Donald Trump last month delighted in handing out “Fake News Awards” to his journalistic bête noires. But with his tweet this morning on the NHS, the US president has again pedalled fake news of his own. The “Democrats are pushing for Universal HealthCare while thousands of people are marching in the UK because their U [Universal] system is going broke and not working,” he wrote.
From Trump’s tweet, one would imagine that UK protesters were demanding the dismantlement of the NHS when they marched in London on Saturday. In reality, they were demanding the reverse: higher funding to maintain the British model of “socialised medicine” (the demonstration was organised by the People’s Assembly and Health Campaigns Together).
Since 2010, the NHS has endured the longest period of austerity in its history. Having grown at an average annual rate of four per cent since 1950, health spending has since risen by just one per cent. An ageing population, combined with the rising cost of drugs and technology, and the growth of chronic conditions, such as obesity and diabetes, all mean that the NHS depends on above-inflation increases. The £4.5bn cut to social care funding has only intensified the pressure on the service (with the NHS acting as a provider of last resort).
But the number of British voters who want the NHS privatised (10 per cent) is even lower than the number who have confidence in Trump (22 per cent). And they have data on their side. The UK spends significantly less than the US on healthcare (9.9 per cent of GDP against 16.6 per cent) and still achieves better outcomes. In 2017, the Commonwealth Fund ranked the NHS as the best, safest and most affordable system of the 11 countries it assessed.

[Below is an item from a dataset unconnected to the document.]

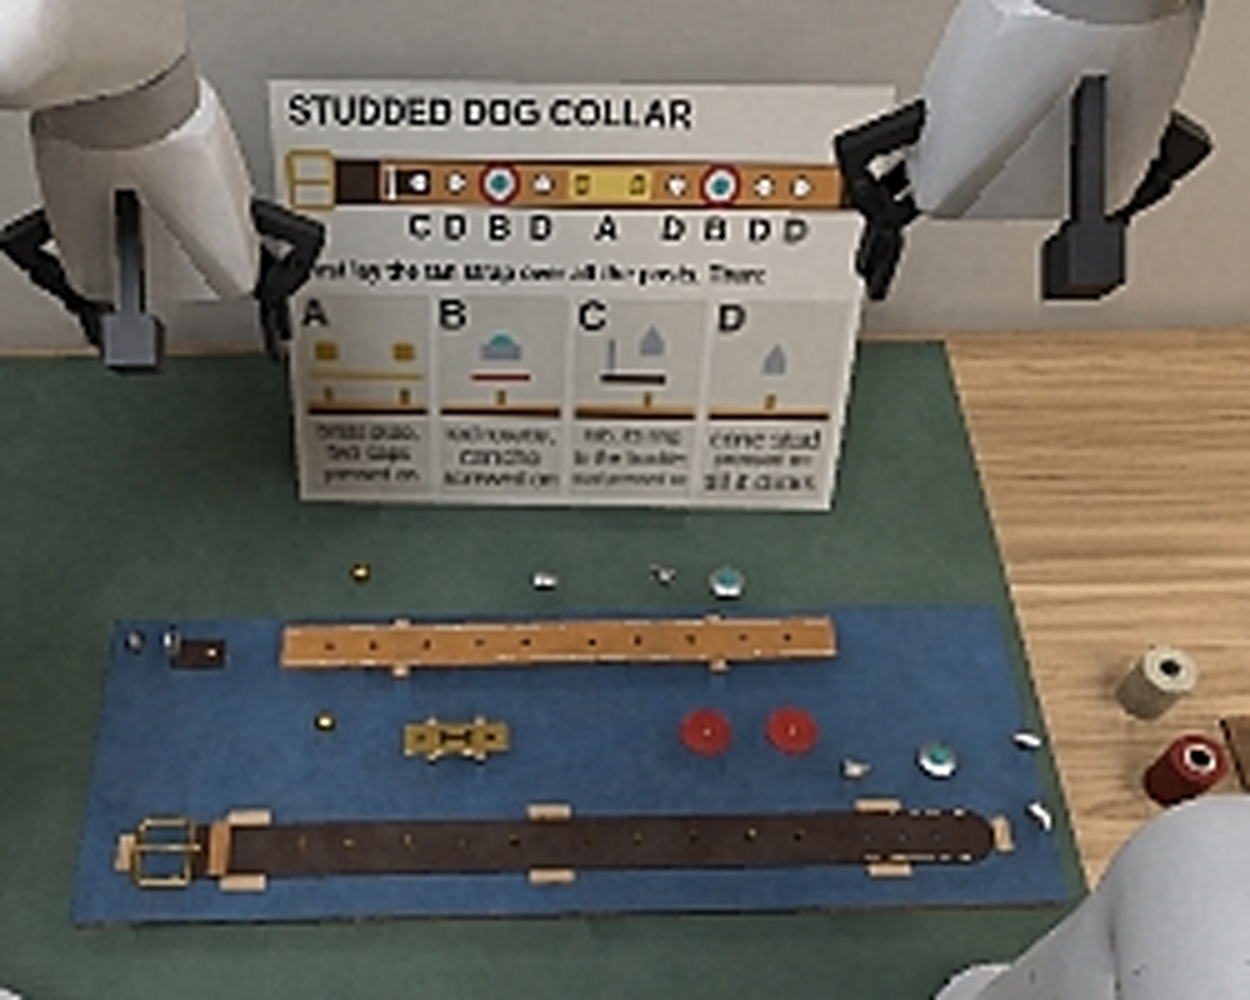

Trump’s tweet was seemingly inspired by Nigel Farage, who appeared on Fox News shortly before (“Thank you to @foxandfriends for exposing the truth,” tweeted Trump. “Perhaps that’s why your ratings are soooo much better than your untruthful competition!”) Farage blamed high immigration for the health system’s woes (overlooking the migrant workers on who the NHS depends): “Well the big problem we’ve got is a population crisis caused by government policy on immigration,” Farage said.
“We have a population of 65 million but it’s increasing by half a million people a year. We just haven’t got enough hospitals, we haven’t got enough doctors, we haven’t got enough facilities.”
Trump’s tweet shows he is still paying greater heed to Farage (who he once as proposed as the British ambassador) than to Theresa May. Despite repeatedly embarrassing the Prime Minister with his interventions, the US president still rarely misses an opportunity to meddle. The Conservatives’ hope that they could “tame” Trump has been exposed as the delusion that it is.